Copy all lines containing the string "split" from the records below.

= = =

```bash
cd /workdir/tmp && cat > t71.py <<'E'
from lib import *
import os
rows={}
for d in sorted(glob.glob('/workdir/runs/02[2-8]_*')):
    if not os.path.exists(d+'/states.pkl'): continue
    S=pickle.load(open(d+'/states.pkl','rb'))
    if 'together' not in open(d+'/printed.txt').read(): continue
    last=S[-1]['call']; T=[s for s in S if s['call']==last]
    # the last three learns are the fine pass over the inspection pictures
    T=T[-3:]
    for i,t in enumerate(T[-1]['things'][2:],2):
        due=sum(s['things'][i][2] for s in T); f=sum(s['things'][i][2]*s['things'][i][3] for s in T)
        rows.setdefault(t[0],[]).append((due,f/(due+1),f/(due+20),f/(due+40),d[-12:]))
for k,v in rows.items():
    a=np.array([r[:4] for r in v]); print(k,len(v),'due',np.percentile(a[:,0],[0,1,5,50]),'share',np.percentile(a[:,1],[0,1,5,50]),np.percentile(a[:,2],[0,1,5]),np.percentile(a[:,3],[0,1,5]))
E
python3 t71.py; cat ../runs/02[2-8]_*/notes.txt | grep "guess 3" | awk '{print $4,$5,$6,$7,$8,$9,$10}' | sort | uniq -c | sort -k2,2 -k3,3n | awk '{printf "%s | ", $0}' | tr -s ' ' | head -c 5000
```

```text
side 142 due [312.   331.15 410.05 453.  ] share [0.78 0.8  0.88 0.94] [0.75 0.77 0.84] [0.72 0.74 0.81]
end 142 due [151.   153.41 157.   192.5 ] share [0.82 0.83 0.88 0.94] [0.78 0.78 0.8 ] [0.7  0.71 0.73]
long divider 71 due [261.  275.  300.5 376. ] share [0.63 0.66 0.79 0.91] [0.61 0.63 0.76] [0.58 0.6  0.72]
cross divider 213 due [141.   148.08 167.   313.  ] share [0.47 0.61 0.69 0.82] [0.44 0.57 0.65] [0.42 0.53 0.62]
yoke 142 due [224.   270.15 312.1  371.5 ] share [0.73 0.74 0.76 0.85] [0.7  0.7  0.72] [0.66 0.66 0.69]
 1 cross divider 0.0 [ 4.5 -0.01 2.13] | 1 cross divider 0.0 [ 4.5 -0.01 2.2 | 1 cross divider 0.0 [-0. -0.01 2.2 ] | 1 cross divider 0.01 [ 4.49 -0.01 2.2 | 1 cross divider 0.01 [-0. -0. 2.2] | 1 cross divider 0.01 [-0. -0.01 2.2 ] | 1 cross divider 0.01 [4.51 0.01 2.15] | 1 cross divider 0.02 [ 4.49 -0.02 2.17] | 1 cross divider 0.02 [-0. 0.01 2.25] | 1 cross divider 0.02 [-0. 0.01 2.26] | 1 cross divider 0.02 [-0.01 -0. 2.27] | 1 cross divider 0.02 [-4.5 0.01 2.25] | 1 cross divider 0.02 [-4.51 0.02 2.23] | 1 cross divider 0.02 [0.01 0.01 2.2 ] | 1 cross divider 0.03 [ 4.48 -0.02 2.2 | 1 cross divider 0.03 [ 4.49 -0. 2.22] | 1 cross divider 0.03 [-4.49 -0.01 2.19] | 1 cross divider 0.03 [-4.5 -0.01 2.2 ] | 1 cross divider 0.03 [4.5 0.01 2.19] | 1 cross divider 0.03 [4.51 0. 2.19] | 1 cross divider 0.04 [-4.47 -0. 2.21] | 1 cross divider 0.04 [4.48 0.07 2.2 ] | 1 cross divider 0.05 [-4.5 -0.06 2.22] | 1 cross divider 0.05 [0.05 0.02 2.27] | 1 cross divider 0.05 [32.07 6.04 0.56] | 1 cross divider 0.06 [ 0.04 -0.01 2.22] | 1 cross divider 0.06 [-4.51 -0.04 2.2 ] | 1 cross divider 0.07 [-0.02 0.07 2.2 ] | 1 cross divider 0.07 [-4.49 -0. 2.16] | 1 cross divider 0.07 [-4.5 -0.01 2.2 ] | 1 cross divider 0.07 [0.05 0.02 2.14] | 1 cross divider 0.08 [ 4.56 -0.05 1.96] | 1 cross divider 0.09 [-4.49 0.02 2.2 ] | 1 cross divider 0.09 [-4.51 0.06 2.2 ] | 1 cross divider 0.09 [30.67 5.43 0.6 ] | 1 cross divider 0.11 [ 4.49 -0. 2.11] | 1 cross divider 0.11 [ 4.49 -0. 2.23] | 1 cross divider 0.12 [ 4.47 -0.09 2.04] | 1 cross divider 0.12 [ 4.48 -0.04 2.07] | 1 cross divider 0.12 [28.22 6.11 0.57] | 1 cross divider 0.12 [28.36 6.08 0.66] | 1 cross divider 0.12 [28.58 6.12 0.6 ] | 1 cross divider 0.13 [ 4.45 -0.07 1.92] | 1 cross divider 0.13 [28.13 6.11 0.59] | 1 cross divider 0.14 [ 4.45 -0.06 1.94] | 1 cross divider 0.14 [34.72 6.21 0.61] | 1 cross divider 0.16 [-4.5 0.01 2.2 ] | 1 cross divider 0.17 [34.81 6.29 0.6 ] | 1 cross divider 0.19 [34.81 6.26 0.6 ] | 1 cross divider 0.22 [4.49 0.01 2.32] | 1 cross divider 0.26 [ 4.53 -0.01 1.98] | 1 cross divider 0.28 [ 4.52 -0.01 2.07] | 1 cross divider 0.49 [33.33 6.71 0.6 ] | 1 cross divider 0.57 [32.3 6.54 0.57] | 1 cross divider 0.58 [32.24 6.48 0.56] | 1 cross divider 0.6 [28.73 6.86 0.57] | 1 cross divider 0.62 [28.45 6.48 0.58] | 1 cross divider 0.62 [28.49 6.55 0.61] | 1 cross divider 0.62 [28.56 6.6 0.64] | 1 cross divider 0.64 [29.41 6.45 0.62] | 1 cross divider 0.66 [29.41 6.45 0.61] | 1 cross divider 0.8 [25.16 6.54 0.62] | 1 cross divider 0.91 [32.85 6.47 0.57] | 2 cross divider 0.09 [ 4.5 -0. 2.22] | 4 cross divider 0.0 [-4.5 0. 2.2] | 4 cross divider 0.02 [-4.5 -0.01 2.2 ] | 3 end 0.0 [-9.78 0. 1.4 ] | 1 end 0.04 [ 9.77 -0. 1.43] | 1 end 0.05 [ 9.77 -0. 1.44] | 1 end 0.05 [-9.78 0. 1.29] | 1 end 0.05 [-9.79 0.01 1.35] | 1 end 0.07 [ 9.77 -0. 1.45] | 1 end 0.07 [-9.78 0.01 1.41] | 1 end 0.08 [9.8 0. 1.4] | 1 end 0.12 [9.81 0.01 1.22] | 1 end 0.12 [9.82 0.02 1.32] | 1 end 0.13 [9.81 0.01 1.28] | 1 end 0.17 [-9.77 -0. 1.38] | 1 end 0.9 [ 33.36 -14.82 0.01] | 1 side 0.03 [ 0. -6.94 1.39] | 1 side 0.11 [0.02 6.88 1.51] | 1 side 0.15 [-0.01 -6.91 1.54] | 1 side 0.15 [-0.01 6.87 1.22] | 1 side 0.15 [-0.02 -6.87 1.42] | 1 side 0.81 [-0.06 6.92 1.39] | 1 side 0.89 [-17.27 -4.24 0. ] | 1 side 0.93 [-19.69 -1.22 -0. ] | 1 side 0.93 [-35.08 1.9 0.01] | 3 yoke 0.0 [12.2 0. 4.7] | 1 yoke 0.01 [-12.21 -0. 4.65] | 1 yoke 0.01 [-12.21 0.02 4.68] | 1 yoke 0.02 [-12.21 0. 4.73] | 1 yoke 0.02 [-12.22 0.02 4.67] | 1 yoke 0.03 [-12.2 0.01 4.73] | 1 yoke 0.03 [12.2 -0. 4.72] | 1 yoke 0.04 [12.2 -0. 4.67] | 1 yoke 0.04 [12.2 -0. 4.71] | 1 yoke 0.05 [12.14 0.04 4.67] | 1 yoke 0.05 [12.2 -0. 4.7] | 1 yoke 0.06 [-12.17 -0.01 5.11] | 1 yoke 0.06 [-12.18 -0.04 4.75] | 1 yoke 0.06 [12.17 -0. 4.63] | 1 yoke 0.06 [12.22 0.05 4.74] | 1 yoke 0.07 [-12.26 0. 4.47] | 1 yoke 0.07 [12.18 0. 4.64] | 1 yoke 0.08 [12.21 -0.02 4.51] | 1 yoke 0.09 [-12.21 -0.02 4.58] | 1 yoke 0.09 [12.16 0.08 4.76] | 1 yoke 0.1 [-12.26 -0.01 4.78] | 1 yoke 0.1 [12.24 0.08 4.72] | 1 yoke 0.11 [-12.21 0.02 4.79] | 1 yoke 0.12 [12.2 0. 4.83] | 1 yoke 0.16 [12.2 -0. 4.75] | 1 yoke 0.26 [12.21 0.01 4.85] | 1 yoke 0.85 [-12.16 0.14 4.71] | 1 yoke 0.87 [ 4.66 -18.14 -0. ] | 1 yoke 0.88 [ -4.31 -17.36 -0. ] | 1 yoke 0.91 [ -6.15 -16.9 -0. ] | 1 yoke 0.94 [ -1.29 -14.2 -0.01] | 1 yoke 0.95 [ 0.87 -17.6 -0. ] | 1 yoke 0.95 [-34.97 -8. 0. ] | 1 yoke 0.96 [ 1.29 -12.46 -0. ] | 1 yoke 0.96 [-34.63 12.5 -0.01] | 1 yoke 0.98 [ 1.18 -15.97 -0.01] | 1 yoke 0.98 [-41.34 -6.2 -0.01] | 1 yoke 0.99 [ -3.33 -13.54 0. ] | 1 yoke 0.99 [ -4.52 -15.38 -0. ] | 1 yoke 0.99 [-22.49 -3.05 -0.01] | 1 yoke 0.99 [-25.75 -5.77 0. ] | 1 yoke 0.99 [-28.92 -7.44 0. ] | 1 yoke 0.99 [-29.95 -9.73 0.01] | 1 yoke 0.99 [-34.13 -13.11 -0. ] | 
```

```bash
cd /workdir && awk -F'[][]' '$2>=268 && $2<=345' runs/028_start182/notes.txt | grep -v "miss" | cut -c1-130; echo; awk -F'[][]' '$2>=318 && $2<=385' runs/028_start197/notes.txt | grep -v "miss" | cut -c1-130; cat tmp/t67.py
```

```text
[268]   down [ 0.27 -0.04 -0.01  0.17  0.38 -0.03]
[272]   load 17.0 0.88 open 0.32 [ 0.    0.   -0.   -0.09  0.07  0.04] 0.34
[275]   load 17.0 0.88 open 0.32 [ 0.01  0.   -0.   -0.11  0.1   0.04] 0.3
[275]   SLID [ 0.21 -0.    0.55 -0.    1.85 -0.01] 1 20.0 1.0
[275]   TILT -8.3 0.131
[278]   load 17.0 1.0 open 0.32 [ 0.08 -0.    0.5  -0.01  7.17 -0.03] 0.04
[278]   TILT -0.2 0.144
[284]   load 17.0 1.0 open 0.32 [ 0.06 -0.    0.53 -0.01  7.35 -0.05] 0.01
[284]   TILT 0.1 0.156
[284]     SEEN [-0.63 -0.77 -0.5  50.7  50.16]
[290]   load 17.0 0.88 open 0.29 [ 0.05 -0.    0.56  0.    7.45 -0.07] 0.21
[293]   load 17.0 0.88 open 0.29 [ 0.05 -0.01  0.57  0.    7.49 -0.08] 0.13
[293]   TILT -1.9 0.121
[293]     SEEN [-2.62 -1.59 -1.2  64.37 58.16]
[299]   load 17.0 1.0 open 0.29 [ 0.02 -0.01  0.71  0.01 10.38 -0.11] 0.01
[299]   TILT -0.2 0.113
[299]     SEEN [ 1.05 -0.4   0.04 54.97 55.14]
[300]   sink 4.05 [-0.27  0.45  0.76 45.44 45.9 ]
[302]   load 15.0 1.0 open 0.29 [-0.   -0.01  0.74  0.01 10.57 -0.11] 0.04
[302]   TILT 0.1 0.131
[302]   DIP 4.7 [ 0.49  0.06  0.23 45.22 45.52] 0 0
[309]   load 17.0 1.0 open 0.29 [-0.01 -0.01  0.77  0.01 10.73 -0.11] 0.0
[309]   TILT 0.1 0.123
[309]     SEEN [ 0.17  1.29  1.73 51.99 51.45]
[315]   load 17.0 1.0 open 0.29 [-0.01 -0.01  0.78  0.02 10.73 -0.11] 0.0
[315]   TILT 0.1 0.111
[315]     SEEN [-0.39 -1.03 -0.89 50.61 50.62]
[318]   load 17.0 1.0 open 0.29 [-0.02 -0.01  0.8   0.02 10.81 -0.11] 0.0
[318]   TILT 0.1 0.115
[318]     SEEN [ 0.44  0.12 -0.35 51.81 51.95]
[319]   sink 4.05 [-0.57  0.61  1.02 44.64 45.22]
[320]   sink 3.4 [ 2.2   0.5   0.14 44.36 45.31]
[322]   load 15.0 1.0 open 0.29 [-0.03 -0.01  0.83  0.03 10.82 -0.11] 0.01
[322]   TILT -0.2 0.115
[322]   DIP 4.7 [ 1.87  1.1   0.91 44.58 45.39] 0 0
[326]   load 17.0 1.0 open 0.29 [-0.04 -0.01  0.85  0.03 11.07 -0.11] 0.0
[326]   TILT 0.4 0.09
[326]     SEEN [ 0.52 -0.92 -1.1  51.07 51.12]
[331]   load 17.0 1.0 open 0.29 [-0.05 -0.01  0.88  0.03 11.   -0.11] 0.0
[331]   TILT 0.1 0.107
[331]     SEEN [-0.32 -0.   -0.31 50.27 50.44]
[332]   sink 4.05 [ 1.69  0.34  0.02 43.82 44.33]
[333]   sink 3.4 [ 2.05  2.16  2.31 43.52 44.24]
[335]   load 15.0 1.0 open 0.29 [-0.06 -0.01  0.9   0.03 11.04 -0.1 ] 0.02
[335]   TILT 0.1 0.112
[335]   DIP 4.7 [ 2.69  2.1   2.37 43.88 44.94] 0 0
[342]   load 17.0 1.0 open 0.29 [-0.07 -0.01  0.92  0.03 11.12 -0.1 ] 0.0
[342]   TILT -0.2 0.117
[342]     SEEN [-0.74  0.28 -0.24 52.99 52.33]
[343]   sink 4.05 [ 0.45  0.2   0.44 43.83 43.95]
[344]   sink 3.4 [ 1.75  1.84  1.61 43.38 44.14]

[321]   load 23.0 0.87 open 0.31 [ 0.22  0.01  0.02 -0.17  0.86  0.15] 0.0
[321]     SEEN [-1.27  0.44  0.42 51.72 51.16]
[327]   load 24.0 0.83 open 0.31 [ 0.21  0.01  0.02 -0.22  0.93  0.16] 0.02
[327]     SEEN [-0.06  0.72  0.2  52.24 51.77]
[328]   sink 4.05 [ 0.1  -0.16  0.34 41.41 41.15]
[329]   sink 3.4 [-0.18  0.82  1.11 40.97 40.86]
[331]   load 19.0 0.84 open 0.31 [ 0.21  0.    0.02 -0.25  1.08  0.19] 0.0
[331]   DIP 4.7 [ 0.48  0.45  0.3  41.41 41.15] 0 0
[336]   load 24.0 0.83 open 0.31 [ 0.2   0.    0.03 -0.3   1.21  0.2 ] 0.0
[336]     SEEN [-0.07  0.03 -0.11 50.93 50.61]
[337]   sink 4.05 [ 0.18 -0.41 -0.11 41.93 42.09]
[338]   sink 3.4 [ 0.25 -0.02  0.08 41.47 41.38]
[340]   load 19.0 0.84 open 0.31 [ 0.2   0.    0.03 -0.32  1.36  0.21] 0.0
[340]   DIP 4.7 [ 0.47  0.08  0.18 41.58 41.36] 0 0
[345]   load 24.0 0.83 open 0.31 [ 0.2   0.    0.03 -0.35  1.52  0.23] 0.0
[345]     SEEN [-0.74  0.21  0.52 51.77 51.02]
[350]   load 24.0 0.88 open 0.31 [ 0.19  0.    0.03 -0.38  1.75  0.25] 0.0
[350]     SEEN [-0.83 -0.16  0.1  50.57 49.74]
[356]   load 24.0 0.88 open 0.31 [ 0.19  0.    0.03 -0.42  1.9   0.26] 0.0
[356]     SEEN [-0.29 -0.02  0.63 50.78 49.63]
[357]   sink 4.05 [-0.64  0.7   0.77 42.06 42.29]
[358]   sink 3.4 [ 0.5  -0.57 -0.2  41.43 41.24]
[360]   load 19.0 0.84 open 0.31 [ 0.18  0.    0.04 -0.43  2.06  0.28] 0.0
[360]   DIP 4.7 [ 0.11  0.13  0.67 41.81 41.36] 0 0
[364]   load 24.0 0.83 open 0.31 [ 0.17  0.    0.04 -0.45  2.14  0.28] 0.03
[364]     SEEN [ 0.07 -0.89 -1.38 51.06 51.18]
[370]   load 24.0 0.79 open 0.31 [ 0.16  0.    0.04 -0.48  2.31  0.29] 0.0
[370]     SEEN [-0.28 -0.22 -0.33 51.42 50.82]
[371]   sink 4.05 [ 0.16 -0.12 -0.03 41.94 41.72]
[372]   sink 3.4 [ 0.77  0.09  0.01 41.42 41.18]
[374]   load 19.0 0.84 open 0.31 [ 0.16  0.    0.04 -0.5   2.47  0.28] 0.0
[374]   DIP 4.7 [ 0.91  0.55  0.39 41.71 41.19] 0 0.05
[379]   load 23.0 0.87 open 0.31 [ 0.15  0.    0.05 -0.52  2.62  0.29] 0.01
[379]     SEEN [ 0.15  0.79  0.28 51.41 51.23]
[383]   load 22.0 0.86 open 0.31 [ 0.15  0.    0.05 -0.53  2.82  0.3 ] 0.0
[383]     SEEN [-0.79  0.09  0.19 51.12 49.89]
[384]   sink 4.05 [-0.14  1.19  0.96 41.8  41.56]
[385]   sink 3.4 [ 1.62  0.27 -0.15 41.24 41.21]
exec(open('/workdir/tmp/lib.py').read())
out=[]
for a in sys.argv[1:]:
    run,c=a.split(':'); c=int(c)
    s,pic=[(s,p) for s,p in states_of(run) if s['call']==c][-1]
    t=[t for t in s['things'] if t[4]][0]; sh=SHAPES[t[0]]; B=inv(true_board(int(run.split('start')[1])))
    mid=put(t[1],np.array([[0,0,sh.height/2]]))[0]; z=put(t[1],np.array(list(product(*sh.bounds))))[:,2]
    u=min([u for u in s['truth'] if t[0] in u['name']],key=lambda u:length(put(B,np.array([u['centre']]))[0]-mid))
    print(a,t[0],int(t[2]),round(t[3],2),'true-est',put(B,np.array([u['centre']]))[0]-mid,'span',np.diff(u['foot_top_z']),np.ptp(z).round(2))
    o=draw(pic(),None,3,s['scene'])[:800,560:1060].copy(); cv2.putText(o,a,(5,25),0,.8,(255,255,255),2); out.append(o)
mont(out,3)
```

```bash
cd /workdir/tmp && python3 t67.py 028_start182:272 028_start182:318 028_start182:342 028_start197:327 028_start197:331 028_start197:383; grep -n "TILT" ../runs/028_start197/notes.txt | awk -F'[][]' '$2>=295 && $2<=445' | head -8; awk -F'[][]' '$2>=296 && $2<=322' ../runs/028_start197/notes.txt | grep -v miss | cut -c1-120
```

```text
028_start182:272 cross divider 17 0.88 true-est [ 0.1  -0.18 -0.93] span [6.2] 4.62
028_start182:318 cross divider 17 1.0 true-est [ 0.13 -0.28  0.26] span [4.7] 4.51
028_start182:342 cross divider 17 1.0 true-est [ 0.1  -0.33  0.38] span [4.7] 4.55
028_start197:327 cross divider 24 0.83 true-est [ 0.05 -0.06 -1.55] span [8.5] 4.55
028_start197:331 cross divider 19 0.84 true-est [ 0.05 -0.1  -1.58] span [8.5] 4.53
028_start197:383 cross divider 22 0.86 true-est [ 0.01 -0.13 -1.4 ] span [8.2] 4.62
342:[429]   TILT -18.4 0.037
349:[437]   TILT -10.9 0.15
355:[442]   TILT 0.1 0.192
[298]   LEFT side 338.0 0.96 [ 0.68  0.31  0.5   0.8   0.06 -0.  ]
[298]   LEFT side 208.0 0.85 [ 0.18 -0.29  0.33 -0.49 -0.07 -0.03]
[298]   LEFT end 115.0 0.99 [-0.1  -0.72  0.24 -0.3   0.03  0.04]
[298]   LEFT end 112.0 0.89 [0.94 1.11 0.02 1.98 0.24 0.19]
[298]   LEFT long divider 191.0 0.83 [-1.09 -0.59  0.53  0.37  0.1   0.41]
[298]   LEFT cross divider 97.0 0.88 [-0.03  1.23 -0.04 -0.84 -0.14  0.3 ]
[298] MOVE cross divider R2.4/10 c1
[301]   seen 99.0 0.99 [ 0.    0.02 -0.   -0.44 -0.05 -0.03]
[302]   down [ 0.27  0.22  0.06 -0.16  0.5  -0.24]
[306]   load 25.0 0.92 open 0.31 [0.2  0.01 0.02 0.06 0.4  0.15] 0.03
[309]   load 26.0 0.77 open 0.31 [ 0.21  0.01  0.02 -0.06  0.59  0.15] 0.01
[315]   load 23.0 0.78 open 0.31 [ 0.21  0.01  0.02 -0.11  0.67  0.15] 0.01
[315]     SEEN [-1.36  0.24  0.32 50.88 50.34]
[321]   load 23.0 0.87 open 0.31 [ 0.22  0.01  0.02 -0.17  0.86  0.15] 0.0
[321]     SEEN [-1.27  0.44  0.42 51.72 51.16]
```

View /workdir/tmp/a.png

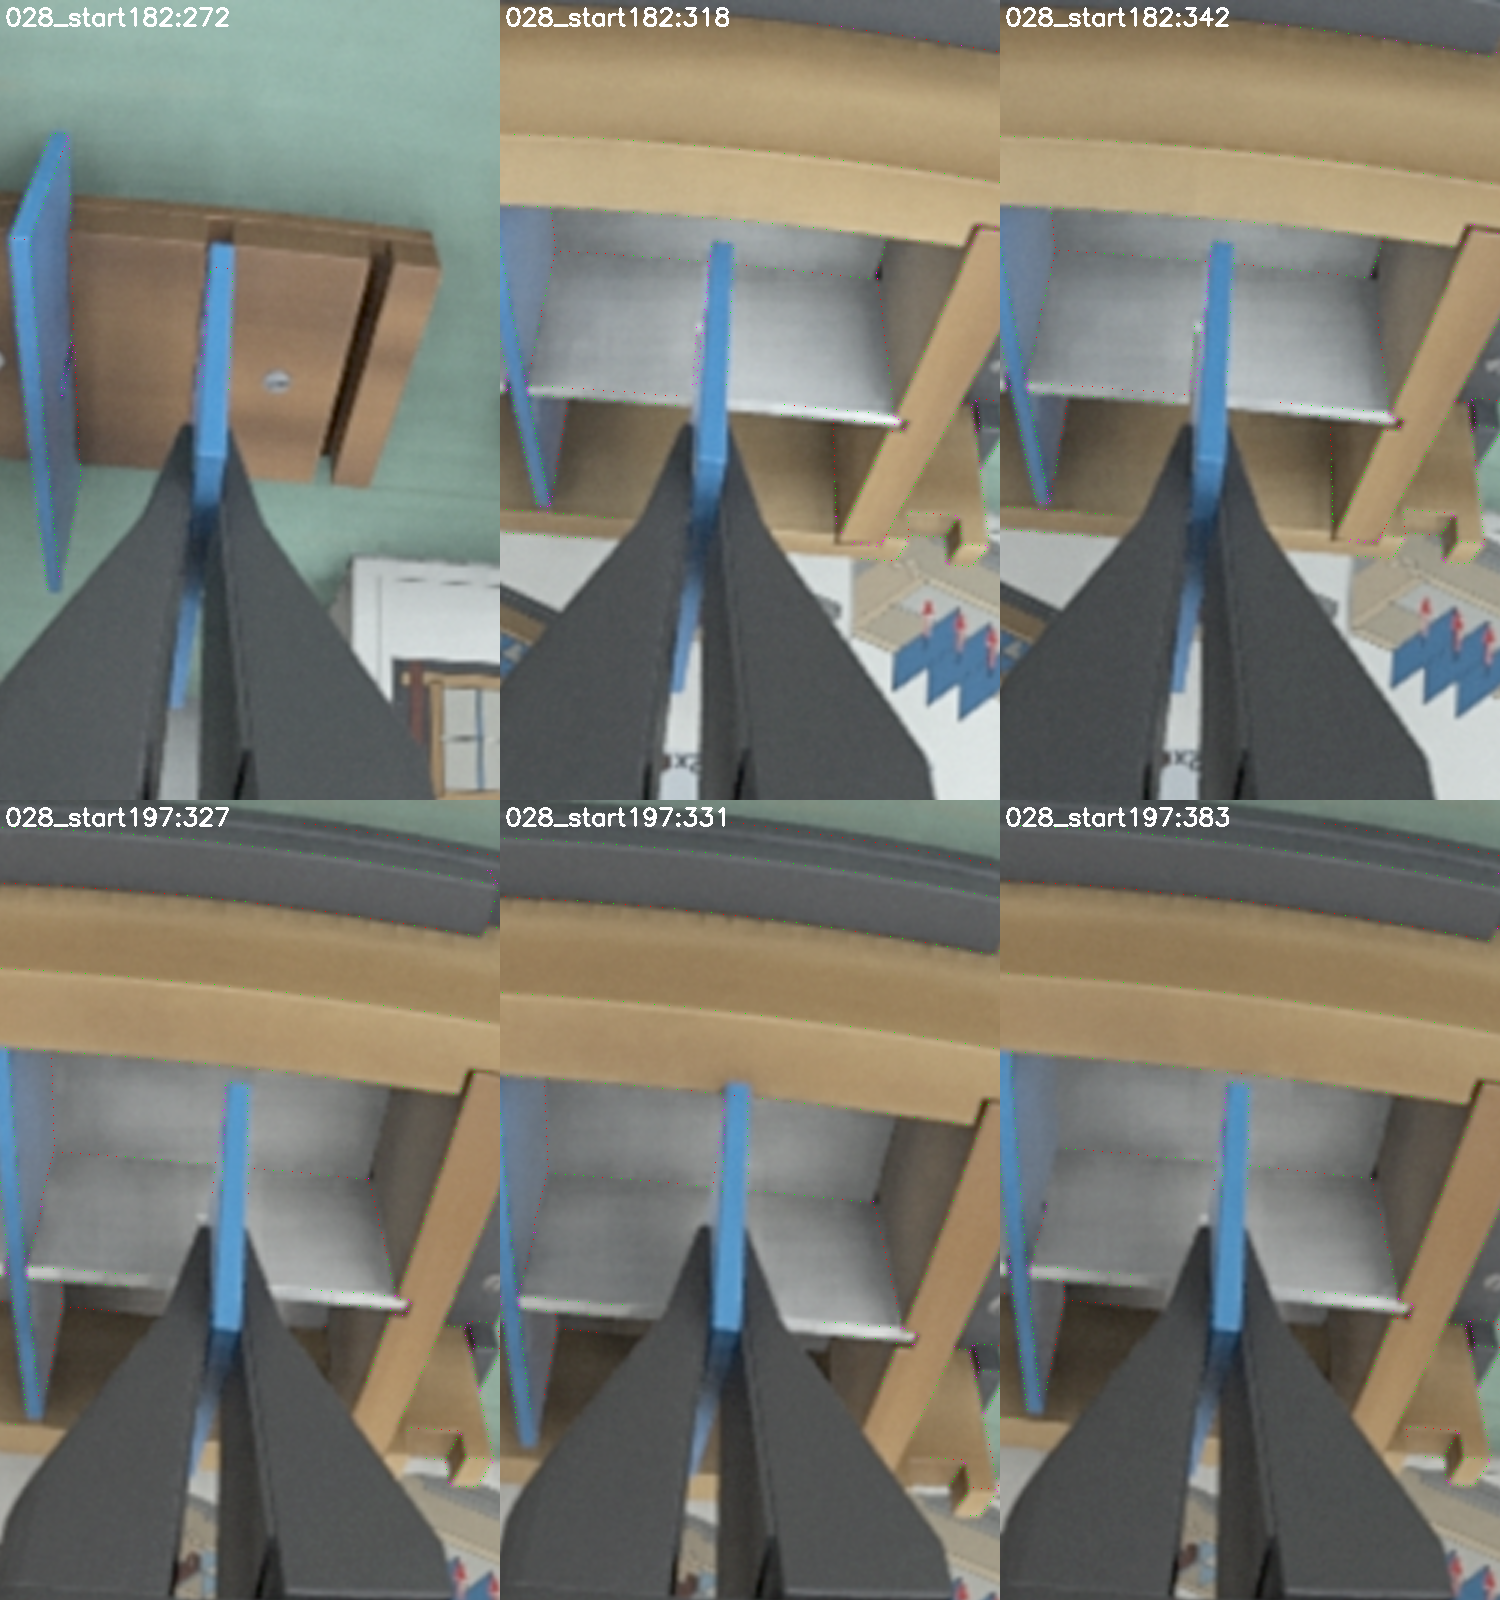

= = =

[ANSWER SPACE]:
    run,c=a.split(':'); c=int(c)
    t=[t for t in s['things'] if t[4]][0]; sh=SHAPES[t[0]]; B=inv(true_board(int(run.split('start')[1])))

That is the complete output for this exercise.